Оставив уши в покое, влепила новую пощечину в ту же левую щеку. Вероятно, удар с правой у нее лучше поставлен. Я оценил.
– Я спросила: ты понял?
Черт возьми, можно было остановить эту вакханалию одним коротким ударом без замаху. Но мне правилось. Пусть. Может, с нами, мужиками, только так и надо: упал-отжался, упал-отжался? И в каждом из нас дремлет прыщавый подросток со слезящимися глазами, тоскующий по сильной, властной женщине? Как Дьяволица-Шаманка из моего сна…
Отследив еще один замах, я поторопился согласиться.
– Понял, Аня, хватит, не перегибай!
– Пошли! – Она ухватила меня под руку и повела. От столовой, к слову, в сторону.
– Слушай, я жрать хочу! Я весь день вкалывал!
– Будет тебе ужин, успокойся, – не сбавляя шагу, сказала она. Вела меня Аня, как, я понял, в свой дом № 7, где в отсутствие Жоан Каро была она единственной хозяйкой.
– И мне правда в баню надо!
– Ерунда, – усмехнулась, – мне нравится запах мужского пота. Он меня заводит.
«Извращенка», – подумал я с нежностью. Где были мои благие намерения? Дороги куда вымощены ими?
И еще подумал: «Интересно, есть у нее в номере хлыст, наручники и кожаный прикид? Очень бы все это подошло к ее новому имиджу…»

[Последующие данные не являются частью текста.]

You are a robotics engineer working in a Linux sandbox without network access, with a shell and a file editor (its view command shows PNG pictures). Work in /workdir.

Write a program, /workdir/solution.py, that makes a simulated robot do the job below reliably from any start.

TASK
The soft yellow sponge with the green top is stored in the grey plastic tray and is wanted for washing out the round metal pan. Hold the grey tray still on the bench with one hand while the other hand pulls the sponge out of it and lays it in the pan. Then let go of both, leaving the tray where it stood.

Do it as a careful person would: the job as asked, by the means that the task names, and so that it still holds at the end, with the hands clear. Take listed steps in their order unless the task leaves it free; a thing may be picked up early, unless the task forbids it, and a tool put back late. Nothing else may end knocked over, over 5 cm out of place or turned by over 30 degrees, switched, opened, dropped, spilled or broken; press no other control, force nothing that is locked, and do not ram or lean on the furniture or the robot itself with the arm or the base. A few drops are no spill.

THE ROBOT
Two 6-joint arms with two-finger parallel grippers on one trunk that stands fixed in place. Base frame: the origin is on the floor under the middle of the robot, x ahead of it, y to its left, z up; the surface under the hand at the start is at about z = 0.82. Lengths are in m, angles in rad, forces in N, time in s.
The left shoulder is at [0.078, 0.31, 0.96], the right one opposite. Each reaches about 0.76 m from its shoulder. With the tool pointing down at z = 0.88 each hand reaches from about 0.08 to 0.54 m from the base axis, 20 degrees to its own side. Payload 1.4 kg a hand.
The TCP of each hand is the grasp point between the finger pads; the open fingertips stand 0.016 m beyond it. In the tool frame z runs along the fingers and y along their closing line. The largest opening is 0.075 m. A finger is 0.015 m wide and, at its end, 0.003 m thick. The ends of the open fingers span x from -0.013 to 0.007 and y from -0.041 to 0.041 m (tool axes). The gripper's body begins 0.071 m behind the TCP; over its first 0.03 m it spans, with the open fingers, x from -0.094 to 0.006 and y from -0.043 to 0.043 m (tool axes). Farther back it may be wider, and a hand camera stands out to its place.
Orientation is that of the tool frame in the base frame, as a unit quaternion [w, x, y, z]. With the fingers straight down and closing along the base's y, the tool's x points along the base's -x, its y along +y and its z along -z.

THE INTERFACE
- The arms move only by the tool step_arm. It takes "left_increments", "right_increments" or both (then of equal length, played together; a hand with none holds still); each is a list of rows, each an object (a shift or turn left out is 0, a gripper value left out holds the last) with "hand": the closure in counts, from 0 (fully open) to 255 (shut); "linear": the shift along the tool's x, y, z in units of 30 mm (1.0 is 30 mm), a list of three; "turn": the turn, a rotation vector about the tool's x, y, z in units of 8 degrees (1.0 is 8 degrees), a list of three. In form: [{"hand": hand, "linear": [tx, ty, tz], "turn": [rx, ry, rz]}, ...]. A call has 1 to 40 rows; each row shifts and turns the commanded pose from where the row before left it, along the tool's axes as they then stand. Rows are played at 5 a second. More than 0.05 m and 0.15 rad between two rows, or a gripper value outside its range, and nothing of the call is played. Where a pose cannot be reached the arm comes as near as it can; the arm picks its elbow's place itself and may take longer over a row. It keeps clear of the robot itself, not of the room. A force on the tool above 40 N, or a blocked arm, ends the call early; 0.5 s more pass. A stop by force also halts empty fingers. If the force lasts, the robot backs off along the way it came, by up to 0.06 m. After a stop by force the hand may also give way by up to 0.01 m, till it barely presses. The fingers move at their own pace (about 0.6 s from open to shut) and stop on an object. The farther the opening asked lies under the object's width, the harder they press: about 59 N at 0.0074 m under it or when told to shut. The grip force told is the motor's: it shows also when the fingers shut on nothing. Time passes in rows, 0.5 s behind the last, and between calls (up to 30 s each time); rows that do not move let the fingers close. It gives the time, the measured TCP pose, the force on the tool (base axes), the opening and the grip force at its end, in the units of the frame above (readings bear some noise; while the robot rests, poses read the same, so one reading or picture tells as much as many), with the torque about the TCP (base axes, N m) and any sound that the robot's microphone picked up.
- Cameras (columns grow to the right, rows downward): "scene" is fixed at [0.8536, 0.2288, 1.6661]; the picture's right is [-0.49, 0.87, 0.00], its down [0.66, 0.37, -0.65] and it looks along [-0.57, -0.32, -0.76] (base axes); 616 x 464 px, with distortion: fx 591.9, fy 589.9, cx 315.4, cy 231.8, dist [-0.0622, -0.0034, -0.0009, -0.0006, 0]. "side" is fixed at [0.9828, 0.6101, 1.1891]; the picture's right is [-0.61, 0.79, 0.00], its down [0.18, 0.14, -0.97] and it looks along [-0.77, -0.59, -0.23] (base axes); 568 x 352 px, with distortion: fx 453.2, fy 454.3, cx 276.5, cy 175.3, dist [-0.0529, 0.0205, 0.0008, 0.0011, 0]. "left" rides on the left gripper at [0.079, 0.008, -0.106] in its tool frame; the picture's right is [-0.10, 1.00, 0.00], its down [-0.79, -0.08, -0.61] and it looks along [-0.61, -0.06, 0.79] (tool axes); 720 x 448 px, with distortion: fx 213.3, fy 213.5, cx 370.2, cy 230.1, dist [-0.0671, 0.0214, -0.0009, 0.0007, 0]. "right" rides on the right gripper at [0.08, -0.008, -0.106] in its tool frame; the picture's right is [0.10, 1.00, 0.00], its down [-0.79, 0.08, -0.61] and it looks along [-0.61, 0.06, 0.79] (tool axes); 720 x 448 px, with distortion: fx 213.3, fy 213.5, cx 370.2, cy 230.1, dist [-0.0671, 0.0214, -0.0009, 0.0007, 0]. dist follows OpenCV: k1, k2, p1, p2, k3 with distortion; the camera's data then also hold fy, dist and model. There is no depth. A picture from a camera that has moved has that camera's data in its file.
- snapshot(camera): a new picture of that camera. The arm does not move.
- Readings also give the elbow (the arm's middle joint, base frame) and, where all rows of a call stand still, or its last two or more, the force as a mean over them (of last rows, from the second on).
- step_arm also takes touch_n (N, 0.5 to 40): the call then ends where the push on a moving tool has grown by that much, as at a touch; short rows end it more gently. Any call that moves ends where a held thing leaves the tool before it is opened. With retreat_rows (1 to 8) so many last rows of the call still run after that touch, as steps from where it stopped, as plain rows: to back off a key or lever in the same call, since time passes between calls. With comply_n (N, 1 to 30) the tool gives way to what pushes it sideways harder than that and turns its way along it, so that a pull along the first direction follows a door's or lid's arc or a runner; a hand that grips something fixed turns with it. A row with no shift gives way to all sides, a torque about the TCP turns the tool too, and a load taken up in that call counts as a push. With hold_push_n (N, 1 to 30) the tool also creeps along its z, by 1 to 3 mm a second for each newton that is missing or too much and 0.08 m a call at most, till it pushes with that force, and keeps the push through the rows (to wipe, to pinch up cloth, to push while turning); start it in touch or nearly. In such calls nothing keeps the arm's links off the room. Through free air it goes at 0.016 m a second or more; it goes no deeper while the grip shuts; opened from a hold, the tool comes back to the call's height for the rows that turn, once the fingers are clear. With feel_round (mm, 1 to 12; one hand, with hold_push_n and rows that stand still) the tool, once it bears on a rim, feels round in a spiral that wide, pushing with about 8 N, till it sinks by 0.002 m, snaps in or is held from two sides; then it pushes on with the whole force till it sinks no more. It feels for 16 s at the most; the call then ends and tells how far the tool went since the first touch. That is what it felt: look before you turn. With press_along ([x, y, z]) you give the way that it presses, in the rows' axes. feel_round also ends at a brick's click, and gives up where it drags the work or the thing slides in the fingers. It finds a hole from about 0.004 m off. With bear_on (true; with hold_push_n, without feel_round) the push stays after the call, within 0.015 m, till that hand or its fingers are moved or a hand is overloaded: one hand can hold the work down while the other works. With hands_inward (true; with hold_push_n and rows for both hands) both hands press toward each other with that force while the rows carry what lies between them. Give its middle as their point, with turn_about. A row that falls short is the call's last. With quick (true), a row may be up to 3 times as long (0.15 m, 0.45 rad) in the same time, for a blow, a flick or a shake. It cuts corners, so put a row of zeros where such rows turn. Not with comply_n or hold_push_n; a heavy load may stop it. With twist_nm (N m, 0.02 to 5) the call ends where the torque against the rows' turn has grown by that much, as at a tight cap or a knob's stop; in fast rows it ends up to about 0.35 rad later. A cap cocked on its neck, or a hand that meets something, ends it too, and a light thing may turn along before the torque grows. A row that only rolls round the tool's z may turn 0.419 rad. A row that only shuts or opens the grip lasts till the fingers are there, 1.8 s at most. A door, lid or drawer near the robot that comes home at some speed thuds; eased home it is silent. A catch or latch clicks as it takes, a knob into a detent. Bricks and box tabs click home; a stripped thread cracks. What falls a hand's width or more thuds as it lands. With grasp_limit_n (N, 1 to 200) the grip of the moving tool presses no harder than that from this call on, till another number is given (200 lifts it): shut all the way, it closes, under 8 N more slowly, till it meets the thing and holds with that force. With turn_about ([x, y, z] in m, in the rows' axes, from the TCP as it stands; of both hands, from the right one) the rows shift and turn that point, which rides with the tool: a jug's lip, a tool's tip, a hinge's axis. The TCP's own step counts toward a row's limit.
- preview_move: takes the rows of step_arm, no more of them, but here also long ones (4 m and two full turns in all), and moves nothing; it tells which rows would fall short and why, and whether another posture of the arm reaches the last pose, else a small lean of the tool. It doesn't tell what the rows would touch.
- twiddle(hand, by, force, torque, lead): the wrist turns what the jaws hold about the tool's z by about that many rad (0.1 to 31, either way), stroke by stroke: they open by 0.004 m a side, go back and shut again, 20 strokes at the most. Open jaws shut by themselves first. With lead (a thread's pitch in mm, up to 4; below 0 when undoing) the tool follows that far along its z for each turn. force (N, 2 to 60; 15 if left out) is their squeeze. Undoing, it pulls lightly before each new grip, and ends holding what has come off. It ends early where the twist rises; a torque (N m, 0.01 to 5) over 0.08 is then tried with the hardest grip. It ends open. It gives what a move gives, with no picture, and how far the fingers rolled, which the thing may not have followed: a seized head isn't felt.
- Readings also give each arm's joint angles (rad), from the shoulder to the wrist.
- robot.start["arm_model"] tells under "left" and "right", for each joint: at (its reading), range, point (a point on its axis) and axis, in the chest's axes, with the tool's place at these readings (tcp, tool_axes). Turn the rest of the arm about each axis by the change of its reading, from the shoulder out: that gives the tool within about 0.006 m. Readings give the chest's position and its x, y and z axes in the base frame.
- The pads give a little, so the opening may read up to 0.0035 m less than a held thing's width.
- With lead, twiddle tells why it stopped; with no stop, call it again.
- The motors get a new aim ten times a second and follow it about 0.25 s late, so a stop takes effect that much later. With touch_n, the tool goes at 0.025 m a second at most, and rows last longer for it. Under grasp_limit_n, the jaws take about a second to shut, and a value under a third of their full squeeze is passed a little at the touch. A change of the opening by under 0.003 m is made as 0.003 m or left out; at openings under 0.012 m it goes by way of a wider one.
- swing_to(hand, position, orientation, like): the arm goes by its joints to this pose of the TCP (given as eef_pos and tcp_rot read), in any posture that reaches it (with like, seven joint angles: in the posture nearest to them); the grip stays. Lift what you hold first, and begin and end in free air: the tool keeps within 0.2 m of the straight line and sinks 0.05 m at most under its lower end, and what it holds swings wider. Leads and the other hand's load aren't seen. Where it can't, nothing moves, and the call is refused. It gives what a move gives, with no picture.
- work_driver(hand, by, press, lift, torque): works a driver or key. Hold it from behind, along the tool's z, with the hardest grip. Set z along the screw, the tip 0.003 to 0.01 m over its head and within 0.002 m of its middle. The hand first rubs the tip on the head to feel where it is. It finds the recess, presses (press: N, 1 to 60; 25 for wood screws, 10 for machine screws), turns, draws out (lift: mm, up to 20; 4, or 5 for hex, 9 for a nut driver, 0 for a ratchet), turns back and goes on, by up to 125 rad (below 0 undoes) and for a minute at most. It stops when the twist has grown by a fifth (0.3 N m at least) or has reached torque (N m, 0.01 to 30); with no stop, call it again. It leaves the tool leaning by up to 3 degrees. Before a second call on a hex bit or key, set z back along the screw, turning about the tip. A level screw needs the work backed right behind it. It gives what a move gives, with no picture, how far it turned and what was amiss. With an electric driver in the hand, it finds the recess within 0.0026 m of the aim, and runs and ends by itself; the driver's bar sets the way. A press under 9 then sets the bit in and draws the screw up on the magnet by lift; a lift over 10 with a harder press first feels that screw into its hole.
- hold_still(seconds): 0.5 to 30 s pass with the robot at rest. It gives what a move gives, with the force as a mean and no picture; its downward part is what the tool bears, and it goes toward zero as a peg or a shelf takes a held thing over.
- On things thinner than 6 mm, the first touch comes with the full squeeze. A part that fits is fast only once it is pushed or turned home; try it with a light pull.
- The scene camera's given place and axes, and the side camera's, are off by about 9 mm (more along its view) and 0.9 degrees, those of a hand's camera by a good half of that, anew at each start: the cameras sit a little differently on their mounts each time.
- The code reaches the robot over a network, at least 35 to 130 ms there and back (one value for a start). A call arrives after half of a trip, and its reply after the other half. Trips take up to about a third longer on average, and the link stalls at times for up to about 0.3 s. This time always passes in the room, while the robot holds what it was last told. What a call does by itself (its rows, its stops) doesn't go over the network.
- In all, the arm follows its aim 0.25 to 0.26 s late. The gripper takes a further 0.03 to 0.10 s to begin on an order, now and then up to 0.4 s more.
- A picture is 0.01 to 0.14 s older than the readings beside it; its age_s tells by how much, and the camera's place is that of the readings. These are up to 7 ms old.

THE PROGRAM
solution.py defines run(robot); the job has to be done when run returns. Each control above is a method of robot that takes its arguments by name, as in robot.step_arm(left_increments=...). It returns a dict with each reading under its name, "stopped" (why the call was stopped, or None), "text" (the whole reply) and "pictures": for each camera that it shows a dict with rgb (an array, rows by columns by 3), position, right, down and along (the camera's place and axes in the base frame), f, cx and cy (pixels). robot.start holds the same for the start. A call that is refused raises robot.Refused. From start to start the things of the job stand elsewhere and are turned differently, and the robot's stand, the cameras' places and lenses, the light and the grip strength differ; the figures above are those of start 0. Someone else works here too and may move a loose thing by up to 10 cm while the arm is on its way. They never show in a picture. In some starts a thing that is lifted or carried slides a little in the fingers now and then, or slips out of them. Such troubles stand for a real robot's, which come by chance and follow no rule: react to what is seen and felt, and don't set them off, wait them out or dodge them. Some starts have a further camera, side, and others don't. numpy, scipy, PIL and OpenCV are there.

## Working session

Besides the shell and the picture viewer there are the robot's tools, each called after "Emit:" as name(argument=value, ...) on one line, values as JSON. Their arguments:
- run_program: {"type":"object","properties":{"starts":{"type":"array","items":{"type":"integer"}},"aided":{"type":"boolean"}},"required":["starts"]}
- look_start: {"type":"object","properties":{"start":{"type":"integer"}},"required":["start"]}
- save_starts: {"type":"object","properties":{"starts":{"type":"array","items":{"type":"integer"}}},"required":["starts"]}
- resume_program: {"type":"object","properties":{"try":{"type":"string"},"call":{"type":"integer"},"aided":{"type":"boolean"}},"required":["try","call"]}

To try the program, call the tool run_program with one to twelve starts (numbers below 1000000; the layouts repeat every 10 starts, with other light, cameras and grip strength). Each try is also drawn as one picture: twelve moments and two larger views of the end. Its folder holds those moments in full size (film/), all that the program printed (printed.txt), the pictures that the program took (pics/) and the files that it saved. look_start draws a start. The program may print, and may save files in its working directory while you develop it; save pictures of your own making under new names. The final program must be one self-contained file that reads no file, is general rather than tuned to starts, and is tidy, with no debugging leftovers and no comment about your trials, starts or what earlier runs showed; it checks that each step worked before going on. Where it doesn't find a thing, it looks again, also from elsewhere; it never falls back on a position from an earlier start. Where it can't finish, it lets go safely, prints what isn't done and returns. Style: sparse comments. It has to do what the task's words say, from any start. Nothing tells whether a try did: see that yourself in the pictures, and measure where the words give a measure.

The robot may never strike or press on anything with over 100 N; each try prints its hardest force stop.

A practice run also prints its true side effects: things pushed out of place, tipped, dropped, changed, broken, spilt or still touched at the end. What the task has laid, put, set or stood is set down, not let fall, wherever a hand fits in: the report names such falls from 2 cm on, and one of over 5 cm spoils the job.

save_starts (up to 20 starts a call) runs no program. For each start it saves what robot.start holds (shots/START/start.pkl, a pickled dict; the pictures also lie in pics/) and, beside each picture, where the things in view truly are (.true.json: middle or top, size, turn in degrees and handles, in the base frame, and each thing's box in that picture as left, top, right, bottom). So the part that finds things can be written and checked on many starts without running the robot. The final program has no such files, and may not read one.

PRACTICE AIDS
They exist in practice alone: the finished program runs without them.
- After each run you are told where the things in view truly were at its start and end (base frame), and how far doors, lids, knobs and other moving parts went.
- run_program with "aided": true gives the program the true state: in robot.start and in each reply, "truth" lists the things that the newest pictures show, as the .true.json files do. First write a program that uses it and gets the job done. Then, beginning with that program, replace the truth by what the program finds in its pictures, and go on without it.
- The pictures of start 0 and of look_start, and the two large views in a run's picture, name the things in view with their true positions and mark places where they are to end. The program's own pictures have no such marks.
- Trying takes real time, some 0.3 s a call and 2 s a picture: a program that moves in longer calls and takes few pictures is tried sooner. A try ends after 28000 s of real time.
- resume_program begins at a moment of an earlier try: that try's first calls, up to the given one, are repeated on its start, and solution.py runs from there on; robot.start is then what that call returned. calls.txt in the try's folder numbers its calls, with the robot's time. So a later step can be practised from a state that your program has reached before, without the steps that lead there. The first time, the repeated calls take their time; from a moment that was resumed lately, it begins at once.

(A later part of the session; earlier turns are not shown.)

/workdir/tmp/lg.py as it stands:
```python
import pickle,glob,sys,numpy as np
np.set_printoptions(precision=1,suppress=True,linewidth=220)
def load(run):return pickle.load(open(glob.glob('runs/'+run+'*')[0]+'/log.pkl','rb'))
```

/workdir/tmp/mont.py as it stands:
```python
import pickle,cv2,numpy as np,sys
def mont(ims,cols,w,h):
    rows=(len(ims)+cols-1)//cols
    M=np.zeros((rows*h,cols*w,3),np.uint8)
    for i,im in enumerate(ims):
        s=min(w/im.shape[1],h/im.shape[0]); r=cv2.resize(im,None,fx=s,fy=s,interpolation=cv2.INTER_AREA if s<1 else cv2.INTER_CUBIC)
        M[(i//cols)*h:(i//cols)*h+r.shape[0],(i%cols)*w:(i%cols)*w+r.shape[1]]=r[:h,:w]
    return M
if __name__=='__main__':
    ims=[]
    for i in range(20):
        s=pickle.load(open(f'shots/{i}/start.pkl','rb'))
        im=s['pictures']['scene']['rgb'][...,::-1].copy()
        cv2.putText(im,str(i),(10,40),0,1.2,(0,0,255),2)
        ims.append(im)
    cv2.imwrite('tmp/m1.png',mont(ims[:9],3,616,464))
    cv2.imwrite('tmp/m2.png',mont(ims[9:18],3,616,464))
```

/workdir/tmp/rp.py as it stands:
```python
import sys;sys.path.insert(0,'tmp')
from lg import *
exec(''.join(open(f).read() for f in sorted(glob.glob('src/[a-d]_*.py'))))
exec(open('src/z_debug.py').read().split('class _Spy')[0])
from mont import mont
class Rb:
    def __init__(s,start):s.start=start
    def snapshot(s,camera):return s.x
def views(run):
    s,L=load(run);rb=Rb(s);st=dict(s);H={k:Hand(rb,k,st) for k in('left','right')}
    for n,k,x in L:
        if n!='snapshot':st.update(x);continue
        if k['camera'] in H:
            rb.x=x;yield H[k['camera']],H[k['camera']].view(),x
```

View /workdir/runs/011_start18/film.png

Анна втолкнула меня внутрь и захлопнула дверь. Потом заперла ее на ключ, который с размаху выбросила в окно.
Шучу. Ключ остался в замочной скважине, как кость в горле… Да что у меня за сравнения такие? Опять кости, всюду кости… Тут же и вспомнил, что череп барана оставил в заброшенном доме на полочке возле печки…

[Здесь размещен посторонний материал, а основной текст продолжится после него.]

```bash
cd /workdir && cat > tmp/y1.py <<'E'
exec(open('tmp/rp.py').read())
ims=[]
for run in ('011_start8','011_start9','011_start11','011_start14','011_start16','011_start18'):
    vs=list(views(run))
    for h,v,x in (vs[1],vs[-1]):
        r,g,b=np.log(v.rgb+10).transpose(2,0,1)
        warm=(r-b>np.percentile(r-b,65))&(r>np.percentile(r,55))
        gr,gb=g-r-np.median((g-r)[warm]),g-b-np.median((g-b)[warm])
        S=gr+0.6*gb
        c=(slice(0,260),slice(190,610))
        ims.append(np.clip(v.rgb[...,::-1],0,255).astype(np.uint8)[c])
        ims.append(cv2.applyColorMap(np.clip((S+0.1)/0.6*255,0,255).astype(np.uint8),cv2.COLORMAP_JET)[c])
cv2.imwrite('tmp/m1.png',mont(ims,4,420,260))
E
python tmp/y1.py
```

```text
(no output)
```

И больше я уже ничего не вспоминал, ни о чем не думал, потому что Анечка взялась за меня по-настоящему.
Все было в точности как в первый раз в моей иркутской квартире, но мы поменялись ролями. Я был грубо взят на полу в прихожей. Слово «изнасилован» не подходит, я был не против. Мне понравилось. Всё. Я подчинялся с удовольствием. С огромным.
А потом она, ухватив меня за руку, перетащила на ложе, укрытое звериными шкурами.
– Я согласна стать твоей женой, Андрей Татаринов! – сообщила переводчица, забираясь на меня сверху. – Но жить мы будем в столице мира на Севере, где растет раскидистая Мировая Ель, на ветвях которой – гнезда с яйцами, в которых зреют до поры души нерожденных шаманов…
И единственная грудь переводчицы раскачивалась в такт размеренным движениям…
И единственный глаз переводчицы горел бордовым адским пламенем…
И негнущиеся в локтях руки переводчицы каучуково обнимали мое тело…
И раскаленное добела, жадное лоно переводчицы поглотило меня целиком вместе с ложем, устланным звериными шкурами, усадьбой Никиты, Хужиром и Ольхоном…
Может быть, накрылась и вся планета, я не знаю. Я потерял сознание. От удовольствия.
Я вышел из номера Анны Ананьевой глубокой ночью.
Сквозь густую облачность, накрывшую деревню Хужир, ни луна, ни звезды не проглядывали. Глаза прекрасно видели во тьме, но все вокруг приобрело красноватый оттенок, будто я смотрел сквозь прибор ночного видения. Не было у меня никакого прибора.
Все давно спали, свет нигде не горел – Никита отключал свой дизельный генератор в одиннадцать вечера.
Я прошел по дорожке, посыпанной песком, к автостоянке.
Больше десятка разных машин, но корейский микроавтобус всего один. Обошел его вокруг. Памятуя, что водитель, похоже, не ночует в номере, заглянул в салон и на переднее сиденье. Никого. Не считая деревянной куклы сзади. За ней я и пришел.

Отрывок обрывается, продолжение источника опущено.